«Ecco che comincia la guerra tra i ribelli e le bande di al Qaida. Quella contro il governo del presidente Bashar el Assad è una rivoluzione con due anime: la prima è l’originale e nazionalista, è maggioritaria, è nata disarmata e poi si è militarizzata per autodifesa contro la spietata macchina di repressione del partito Baath siriano; la seconda è sopravvenuta più tardi, è minoritaria, è islamista (nel senso che non ha a cuore la Siria in sé ma combatte poer la causa musulmana globale), è parente di Osama bin Laden ed è nata già militarizzata (di più, usa anche tattiche terroristiche come le autobomba e gli attacchi suicidi)».
Scrive così in un articolo uscito oggi sul Foglio Daniele Raineri dalla Siria, per descrivere un conflitto che va avanti da più di un anno e che è tutto tranne che nettamente diviso tra buoni e cattivi.
CRISTIANI SOTTO ATTACCO. Proprio come diceva a Tempi, in un articolo dell’inviato Gian Micallessin, Hanna Jallouf, parroco superiore di Knaye, nella provincia di Idlib: «Come cristiani cerchiamo di restare neutrali, ma credimi, è difficile avere fiducia.

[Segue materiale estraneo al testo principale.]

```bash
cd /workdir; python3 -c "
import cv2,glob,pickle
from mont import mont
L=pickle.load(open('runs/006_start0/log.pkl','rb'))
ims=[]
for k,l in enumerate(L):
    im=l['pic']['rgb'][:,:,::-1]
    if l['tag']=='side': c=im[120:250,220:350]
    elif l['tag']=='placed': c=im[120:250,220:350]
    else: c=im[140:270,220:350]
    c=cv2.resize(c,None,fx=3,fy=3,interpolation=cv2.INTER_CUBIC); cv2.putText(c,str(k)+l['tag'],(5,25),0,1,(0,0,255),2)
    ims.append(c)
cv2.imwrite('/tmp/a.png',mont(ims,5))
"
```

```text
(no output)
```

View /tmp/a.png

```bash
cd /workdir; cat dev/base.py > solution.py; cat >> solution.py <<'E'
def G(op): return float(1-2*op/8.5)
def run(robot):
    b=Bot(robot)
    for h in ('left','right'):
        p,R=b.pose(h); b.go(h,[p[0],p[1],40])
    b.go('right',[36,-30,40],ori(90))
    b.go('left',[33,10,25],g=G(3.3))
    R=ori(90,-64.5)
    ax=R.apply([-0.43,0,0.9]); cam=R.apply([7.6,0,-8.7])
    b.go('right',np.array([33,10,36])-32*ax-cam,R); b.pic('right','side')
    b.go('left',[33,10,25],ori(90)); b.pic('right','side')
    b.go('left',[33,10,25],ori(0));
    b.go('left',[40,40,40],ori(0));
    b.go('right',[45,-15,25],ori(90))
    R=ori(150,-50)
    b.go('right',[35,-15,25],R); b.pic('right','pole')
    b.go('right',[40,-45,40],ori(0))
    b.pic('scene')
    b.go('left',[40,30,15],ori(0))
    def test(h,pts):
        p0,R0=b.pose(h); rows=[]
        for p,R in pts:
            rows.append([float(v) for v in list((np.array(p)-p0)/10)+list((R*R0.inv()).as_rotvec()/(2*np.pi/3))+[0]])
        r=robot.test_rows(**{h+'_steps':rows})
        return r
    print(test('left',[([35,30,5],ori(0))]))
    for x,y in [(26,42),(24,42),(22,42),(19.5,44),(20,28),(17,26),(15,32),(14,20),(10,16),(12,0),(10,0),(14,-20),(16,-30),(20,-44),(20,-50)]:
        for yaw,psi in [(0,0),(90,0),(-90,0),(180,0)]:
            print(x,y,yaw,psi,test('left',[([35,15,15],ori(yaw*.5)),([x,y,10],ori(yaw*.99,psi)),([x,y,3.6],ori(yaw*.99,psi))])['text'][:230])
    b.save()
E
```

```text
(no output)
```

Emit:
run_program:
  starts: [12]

Non sono un esercito di liberazione, sono delle bande che si muovono alla rinfusa. Più parlo con i loro capi più comprendo quanto i loro progetti siano confusi o pericolosi. Molti, moltissimi sono d’ispirazione integralista, almeno il 40 per cento sono dei fanatici mandati avanti e finanziati da paesi stranieri. Arrivano dai posti più caldi del Medio Oriente come lo Yemen, l’Iraq e il Libano. Si danno appuntamento alla frontiera turca e da lì scendono verso i nostri villaggi. Questa è la nostra più grande sventura. In ogni villaggio musulmano c’è qualcuno che dopo il loro arrivo si proclama “emiro” e distribuisce ordini. Chi resta nelle campagne semina la paura. Nei nostri villaggi i rapimenti sono ormai all’ordine del giorno. I figli dei cristiani vengono catturati per strada e le famiglie ricattate. Ogni settimana dobbiamo fare delle collette per riuscire a riaverli».
RIBELLI ISLAMICI E RIBELLI JIHADISTI. Le diverse fazioni di ribelli hanno cominciato a confrontarsi a Bab al Hawa, al confine tra Turchia e Siria, continua il Foglio. Gli jihadisti danno ascolto a un ideologo egiziano, che ripete: «Siete in guerra contro due eserciti di apostati. Uno è l’esercito di Assad. L’altro è l’esercito dei ribelli. Quando avrete finito con uno, toccherà anche all’altro». I ribelli della brigata al Farouq sono pure islamisti: «Prende il nome da Omar al Farouq, compagno del profeta Maometto. Al Farouq in arabo sta per “la differenza d’altezza” tra i credenti musulmani e gli infedeli. Il grido di guerra è “Dio è grande”», scrive Raineri. «Però gli uomini della Farouq sono inorriditi quando i jihadisti hanno voluto issare sul valico la bandiera di al Qaida».
ASSAD RESISTE. All’inizio di settembre i ribelli hanno fatto fuori il capo dei jihadisti a coltellate «e hanno buttato il suo corpo in un burrone». Ora riprenderanno la battaglia contro il regime di Assad, «che è logoro», ma resiste e risponde colpo su colpo.